La bandhill è un arnese che serve ottimamente, poichè quei furiosi non possono resistere alle centinaia di punte che straziano le loro carni e diventano docili come cagnolini. Voi l’avete veduto poco fa.
– Ma chi sarà quel disgraziato che hanno preso?
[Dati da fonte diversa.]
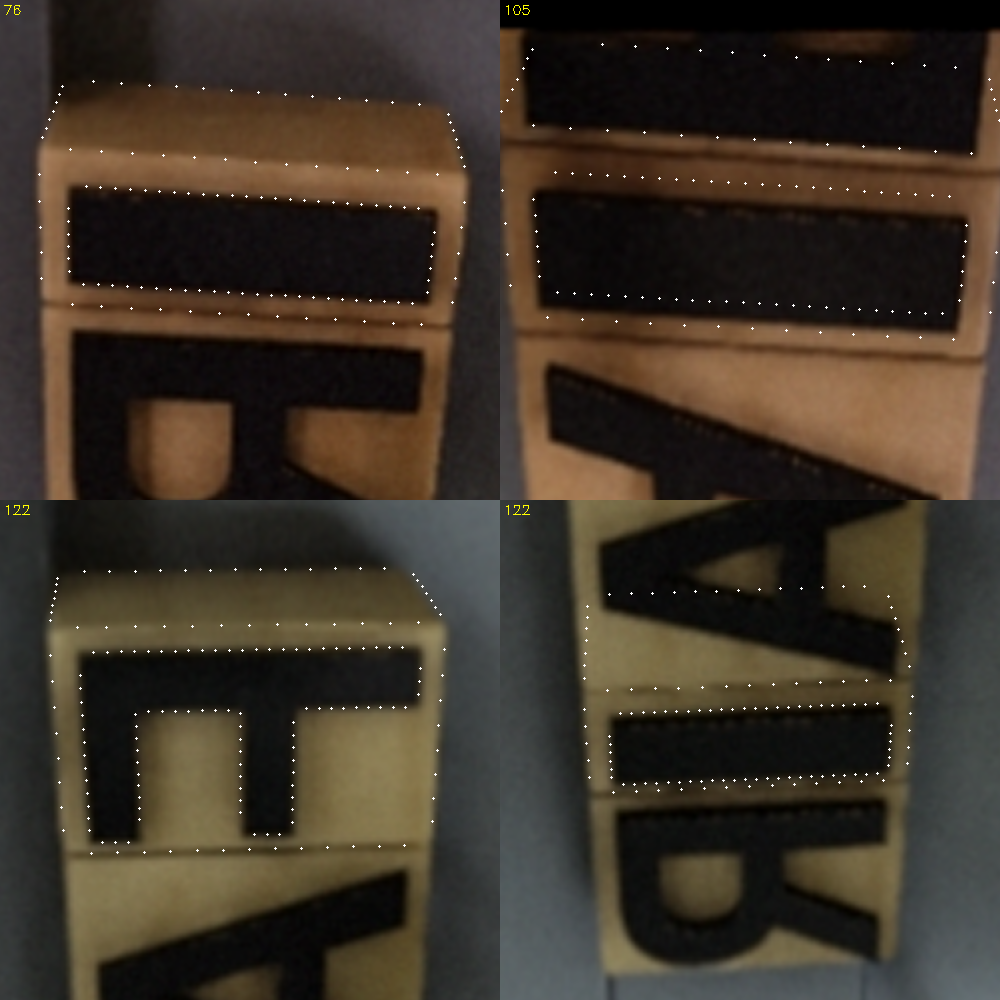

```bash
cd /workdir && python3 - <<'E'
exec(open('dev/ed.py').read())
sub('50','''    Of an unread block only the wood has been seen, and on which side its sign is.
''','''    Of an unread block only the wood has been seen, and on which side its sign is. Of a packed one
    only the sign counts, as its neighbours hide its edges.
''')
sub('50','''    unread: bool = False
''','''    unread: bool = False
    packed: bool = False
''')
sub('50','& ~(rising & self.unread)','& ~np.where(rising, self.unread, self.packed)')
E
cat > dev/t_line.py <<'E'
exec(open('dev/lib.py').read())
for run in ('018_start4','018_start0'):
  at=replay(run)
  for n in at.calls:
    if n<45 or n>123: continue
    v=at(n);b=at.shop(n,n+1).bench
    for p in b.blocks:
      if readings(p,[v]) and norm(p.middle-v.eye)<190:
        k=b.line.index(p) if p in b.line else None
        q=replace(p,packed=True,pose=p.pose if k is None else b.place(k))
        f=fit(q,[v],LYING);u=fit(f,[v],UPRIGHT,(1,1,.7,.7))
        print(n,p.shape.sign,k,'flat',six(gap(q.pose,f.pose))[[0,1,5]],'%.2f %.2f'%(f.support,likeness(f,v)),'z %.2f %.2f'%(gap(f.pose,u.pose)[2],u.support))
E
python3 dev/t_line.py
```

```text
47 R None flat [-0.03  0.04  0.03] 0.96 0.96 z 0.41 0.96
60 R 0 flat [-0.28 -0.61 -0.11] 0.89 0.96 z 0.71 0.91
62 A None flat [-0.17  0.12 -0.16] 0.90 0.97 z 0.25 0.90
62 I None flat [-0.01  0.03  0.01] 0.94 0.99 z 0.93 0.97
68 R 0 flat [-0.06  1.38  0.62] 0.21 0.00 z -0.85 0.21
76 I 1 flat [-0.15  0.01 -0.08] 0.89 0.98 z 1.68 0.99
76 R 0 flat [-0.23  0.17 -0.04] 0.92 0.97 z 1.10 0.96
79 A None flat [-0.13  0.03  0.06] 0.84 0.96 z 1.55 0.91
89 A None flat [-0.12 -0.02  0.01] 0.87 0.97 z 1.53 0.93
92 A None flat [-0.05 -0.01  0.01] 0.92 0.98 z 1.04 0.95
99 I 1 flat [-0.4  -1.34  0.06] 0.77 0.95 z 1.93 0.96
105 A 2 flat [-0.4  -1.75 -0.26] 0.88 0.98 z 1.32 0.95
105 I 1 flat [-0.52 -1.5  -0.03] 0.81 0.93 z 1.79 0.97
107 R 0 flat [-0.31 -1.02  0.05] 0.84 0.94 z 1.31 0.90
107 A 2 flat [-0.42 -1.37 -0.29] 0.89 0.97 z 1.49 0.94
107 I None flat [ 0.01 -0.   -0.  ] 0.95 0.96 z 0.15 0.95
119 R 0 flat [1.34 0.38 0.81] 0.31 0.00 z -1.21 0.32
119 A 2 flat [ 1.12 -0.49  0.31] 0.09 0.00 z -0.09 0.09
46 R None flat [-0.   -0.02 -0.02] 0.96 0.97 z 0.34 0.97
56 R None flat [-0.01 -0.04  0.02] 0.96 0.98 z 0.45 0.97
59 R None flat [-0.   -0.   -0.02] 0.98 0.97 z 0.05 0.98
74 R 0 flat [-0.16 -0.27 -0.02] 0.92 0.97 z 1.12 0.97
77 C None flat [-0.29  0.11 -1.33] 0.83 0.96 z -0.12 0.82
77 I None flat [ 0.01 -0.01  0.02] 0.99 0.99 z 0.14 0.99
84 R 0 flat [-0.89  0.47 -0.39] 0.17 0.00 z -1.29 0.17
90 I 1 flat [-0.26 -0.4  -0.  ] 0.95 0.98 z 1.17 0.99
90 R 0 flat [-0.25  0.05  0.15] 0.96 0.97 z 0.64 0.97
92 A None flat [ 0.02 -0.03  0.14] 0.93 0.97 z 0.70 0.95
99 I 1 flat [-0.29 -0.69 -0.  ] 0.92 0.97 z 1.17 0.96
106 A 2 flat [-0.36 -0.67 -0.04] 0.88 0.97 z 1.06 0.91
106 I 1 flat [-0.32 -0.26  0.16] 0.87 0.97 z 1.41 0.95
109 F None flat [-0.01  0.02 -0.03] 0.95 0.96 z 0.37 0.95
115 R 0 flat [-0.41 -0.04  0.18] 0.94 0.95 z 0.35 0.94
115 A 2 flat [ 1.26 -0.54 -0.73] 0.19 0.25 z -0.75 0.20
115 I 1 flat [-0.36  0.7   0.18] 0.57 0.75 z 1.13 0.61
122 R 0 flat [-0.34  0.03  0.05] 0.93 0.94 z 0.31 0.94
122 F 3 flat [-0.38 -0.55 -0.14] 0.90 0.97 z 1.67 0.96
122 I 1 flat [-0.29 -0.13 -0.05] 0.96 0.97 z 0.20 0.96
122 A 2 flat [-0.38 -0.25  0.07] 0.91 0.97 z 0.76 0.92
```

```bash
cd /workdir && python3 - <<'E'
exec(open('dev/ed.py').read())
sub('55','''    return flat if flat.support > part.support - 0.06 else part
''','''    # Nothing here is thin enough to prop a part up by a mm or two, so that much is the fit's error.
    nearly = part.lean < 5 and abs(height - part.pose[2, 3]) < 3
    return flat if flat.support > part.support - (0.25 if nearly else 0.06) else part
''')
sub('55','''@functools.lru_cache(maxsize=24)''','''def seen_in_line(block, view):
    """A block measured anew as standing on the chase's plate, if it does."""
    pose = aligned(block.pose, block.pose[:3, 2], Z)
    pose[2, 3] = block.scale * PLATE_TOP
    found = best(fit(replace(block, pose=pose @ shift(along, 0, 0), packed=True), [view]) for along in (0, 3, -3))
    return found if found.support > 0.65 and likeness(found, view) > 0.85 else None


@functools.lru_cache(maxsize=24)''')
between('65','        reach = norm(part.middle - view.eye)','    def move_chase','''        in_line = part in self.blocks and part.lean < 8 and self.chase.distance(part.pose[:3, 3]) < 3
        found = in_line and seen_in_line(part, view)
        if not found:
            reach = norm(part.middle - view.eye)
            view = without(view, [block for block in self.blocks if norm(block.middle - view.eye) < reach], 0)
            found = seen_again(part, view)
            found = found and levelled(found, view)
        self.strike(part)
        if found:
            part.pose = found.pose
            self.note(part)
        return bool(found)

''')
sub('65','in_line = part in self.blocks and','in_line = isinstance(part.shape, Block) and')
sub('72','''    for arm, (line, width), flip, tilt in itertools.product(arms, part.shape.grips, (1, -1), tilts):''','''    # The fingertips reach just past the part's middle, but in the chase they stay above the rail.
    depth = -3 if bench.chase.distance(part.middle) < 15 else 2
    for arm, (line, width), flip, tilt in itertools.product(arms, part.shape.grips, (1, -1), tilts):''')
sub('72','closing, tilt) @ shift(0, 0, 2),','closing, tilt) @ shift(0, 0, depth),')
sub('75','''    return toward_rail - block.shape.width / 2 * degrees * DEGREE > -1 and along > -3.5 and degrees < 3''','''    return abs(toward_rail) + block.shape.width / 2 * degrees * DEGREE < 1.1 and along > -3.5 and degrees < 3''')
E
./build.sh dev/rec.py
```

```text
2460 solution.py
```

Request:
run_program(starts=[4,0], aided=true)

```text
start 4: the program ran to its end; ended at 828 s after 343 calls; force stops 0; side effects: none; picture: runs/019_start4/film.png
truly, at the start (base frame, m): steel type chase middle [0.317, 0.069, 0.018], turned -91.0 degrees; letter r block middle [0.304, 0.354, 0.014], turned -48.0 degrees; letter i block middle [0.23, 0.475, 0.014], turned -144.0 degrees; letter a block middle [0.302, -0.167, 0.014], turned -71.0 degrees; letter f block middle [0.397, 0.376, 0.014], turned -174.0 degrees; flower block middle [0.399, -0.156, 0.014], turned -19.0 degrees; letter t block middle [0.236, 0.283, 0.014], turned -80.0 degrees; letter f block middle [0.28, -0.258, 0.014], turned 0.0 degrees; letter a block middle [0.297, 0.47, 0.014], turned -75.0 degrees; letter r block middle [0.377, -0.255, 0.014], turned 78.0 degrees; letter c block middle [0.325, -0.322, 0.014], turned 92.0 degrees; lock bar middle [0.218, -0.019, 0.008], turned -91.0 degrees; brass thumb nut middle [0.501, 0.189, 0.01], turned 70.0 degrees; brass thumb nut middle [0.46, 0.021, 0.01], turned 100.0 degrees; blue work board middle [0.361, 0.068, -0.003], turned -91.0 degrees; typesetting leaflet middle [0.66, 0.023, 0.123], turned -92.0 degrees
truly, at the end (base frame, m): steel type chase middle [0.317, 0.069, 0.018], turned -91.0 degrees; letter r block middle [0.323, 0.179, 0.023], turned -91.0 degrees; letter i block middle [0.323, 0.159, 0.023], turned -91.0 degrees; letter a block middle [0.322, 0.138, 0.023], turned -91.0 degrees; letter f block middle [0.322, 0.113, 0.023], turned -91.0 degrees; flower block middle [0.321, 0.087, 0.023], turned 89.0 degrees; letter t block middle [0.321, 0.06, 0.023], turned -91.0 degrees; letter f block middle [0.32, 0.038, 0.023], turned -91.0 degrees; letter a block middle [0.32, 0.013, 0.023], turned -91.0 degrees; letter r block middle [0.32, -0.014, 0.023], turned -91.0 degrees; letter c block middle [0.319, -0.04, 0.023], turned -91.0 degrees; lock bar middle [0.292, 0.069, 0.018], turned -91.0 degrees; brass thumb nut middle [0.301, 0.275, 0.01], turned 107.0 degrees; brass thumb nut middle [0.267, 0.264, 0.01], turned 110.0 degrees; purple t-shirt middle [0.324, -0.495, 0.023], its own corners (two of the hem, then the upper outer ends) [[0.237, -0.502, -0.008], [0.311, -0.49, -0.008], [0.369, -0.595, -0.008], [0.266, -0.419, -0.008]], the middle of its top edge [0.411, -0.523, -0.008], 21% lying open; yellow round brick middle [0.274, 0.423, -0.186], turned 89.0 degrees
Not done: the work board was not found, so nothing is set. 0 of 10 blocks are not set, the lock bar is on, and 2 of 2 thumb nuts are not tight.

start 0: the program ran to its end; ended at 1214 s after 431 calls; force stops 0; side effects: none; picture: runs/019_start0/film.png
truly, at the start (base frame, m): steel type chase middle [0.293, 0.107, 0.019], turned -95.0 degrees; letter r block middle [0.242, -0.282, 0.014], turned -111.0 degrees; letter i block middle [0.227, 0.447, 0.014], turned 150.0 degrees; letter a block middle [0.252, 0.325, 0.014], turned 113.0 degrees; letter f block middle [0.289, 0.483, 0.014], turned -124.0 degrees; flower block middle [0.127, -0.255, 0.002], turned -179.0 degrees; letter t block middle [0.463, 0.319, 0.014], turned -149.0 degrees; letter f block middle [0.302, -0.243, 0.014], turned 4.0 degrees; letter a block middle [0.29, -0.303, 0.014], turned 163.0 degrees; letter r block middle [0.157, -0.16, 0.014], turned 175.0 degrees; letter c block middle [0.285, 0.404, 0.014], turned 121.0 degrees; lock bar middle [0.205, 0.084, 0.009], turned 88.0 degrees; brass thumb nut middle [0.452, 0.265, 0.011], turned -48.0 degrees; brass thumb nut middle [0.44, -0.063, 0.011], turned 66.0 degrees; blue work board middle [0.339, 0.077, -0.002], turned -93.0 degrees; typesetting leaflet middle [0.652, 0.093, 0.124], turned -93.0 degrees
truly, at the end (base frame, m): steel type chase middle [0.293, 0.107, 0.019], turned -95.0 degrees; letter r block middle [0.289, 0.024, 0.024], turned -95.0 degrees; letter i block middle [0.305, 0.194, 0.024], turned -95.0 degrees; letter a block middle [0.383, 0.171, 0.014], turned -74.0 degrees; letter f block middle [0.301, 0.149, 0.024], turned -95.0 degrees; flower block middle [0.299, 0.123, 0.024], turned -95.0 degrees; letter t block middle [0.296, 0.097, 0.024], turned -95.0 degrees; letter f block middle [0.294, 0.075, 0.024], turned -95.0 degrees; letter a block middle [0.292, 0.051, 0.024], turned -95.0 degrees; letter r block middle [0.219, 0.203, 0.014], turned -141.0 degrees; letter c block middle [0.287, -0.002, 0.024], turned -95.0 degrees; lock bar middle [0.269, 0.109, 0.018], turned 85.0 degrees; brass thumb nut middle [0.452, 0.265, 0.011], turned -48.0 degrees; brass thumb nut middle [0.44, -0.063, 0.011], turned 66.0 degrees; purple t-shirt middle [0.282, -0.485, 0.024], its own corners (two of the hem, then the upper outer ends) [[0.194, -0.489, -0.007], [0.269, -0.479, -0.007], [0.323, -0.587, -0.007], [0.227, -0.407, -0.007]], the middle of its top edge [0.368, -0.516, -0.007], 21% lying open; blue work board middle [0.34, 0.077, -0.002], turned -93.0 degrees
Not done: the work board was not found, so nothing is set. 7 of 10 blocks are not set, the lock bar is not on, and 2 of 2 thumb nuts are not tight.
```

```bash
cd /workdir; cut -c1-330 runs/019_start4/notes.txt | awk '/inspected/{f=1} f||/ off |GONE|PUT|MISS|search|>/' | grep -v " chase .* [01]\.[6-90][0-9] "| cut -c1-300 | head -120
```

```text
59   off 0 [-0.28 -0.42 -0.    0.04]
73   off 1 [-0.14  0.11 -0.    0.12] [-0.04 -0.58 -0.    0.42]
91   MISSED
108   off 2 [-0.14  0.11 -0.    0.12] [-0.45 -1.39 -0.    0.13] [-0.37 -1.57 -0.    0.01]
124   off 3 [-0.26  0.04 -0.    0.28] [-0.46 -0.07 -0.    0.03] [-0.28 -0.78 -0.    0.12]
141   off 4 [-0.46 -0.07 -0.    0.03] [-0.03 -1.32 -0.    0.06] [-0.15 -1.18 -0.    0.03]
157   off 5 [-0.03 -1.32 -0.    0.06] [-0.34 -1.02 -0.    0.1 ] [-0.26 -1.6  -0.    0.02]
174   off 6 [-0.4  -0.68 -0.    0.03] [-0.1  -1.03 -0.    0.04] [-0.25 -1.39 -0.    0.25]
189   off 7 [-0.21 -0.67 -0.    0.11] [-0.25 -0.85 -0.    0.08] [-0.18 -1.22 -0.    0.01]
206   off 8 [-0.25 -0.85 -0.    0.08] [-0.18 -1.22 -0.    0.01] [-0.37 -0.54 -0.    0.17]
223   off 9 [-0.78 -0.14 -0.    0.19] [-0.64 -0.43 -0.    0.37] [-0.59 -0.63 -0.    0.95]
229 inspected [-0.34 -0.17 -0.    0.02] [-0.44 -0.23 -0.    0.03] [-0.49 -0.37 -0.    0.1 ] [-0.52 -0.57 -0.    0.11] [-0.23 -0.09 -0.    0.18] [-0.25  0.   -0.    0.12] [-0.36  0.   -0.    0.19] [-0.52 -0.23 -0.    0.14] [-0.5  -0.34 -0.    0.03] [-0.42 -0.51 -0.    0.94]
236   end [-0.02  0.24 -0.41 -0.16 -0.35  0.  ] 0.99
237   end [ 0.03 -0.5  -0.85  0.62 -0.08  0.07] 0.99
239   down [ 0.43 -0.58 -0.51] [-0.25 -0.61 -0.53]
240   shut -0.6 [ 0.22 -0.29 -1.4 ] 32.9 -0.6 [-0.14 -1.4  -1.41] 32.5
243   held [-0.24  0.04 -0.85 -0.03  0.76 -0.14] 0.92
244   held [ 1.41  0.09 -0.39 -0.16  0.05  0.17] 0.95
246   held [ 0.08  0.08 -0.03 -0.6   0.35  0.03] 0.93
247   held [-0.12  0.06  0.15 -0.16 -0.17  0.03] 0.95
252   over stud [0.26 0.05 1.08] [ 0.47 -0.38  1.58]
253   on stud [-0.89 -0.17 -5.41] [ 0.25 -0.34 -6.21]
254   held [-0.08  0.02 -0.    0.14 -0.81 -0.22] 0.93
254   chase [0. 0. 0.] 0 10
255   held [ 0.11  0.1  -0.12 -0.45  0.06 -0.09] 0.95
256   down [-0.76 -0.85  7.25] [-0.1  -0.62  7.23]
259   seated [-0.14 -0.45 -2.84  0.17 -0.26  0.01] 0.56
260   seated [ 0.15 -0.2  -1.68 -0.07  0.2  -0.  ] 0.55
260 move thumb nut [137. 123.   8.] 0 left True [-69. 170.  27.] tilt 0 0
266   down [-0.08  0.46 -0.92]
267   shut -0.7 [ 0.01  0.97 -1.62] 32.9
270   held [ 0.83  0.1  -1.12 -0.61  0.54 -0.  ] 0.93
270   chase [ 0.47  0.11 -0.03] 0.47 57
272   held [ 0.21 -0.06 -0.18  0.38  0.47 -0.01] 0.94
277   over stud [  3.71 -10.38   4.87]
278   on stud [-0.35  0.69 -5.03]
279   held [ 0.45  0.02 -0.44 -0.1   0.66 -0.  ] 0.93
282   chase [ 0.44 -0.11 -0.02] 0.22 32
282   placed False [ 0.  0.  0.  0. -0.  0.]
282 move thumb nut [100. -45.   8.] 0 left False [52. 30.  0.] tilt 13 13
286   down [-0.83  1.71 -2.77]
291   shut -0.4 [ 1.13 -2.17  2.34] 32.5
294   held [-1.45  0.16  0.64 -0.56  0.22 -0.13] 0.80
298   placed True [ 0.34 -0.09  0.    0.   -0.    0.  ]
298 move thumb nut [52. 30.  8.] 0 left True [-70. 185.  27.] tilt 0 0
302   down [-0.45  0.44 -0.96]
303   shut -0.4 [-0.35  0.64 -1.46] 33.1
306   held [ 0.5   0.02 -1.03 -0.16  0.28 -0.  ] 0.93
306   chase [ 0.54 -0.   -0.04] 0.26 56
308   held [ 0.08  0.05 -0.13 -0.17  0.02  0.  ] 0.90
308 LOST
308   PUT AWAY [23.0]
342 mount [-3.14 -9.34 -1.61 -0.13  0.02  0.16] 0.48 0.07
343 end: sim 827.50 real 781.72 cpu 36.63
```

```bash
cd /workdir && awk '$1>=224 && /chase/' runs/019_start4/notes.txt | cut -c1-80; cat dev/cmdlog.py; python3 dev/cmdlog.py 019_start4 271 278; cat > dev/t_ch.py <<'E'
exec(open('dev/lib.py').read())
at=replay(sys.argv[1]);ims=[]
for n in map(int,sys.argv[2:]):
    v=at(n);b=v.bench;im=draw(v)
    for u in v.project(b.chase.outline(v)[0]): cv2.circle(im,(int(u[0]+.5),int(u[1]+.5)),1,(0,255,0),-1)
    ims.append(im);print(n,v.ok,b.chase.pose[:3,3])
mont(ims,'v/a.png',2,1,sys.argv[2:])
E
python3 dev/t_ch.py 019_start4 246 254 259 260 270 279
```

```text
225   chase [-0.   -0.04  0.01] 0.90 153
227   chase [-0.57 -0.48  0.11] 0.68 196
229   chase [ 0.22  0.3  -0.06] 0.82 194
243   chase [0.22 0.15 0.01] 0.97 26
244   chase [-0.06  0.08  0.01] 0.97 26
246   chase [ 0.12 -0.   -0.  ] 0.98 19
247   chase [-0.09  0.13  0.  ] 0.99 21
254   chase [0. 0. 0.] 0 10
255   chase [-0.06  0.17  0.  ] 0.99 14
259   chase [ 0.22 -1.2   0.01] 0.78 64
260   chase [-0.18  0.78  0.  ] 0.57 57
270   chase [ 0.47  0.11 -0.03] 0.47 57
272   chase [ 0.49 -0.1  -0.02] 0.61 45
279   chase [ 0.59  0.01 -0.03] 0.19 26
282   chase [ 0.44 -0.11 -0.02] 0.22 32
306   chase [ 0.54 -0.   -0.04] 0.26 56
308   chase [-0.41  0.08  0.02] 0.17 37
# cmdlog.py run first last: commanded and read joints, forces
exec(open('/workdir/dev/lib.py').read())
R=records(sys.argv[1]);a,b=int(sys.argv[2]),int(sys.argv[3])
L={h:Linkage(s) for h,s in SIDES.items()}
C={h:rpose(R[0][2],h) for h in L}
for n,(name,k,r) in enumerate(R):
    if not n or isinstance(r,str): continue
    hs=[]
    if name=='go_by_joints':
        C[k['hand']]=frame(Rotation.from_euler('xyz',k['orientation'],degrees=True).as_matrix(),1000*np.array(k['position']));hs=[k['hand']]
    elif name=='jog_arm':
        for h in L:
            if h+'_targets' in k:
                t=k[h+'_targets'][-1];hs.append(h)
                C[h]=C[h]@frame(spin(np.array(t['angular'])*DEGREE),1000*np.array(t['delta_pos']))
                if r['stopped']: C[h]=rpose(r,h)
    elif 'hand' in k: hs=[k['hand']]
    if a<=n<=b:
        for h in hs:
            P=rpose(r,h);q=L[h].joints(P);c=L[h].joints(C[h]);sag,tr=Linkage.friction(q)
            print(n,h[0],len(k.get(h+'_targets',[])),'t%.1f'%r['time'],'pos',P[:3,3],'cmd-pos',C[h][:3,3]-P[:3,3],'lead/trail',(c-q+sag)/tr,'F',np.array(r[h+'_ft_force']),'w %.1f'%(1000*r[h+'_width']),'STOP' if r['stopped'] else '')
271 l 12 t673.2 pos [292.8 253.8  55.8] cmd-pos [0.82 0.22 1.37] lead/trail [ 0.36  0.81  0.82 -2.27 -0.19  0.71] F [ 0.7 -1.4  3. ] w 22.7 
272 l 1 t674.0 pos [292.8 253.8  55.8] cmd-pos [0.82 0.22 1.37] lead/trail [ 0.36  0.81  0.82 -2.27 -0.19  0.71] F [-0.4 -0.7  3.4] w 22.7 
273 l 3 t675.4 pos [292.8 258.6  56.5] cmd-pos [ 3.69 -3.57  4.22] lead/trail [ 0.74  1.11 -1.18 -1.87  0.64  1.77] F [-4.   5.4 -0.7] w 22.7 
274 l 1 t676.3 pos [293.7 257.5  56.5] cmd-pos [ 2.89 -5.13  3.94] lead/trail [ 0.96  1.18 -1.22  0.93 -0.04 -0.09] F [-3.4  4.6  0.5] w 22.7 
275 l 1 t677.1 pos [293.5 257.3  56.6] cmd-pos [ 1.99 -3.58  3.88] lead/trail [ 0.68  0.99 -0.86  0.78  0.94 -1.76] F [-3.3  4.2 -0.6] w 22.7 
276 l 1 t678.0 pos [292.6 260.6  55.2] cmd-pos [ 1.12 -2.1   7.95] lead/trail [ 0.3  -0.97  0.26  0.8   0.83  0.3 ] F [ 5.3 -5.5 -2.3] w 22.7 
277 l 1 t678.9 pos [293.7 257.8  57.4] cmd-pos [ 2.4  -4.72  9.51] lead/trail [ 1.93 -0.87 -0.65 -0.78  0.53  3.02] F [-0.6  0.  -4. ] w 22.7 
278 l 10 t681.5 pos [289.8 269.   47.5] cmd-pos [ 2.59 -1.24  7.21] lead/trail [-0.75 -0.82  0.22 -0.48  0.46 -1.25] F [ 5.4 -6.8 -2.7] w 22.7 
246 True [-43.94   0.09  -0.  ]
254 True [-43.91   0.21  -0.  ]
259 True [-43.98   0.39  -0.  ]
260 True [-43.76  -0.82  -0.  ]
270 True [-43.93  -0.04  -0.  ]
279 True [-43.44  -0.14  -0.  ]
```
– Suppongo che sia uno schiavo di quei dayaki. A giudicarlo dalla sua pelle fuligginosa, lo crederei un biagiasso od un alfurasso, popoli che vivono in questa regione. Probabilmente, dopo di essersi ubbriacato d’oppio, avrà sgozzato il suo padrone.
– Lo uccideranno?...
– Lo decapiteranno e poi lo mangeranno.
– I Dayaki?...
– Sì, signorina; sono antropofagi.
– Allora corriamo il pericolo di andare a tenere compagnia a quel povero schiavo?
– Sì, ma... fulmini di Giove!...
– Che c’è? – chiese Held.
– Ancora le grida.
– Che lo schiavo sia fuggito?...
– Non lo credo, ma stiamo in guardia. I Dayaki hanno delle frecce intinte nel succo velenosissimo dell’upas, e voi saprete che non si guarisce quando si è toccati.
Le grida si avvicinavano ancora, ma pareva che le persone che le emettevano avessero preso una direzione nuova, poichè echeggiavano dietro al macchione.
– Che diano la caccia a qualcuno? – si chiese O’Paddy, che da qualche istante pareva in preda ad una vera ansietà.
– Ma a chi? – chiesero Held e il marinaio.
– Non lo so, ma... Aspettatemi qui; vado a vedere.
– Vi accompagno – disse il siciliano.
– È inutile.
– Sono un buon tiratore, capitano.
– Preferisco andare solo.
Ad un tratto impallidì ed una sorda imprecazione gli irruppe dalle labbra. Pareva smarrito, spaventato.
– Ma cosa avete?... – chiese l’olandese. – Siamo armati e decisi a tutto.
– Temo che ci piombino addosso – disse O’Paddy, con imbarazzo. – Rimanete... vado a vedere.
Poi, senza attendere risposta, si slanciò attraverso ai bambù, mormorando con voce strozzata:
– È il suo grido!... Mille fulmini!... Lo decapiteranno come un babirussa e manderanno all’aria il mio milione!...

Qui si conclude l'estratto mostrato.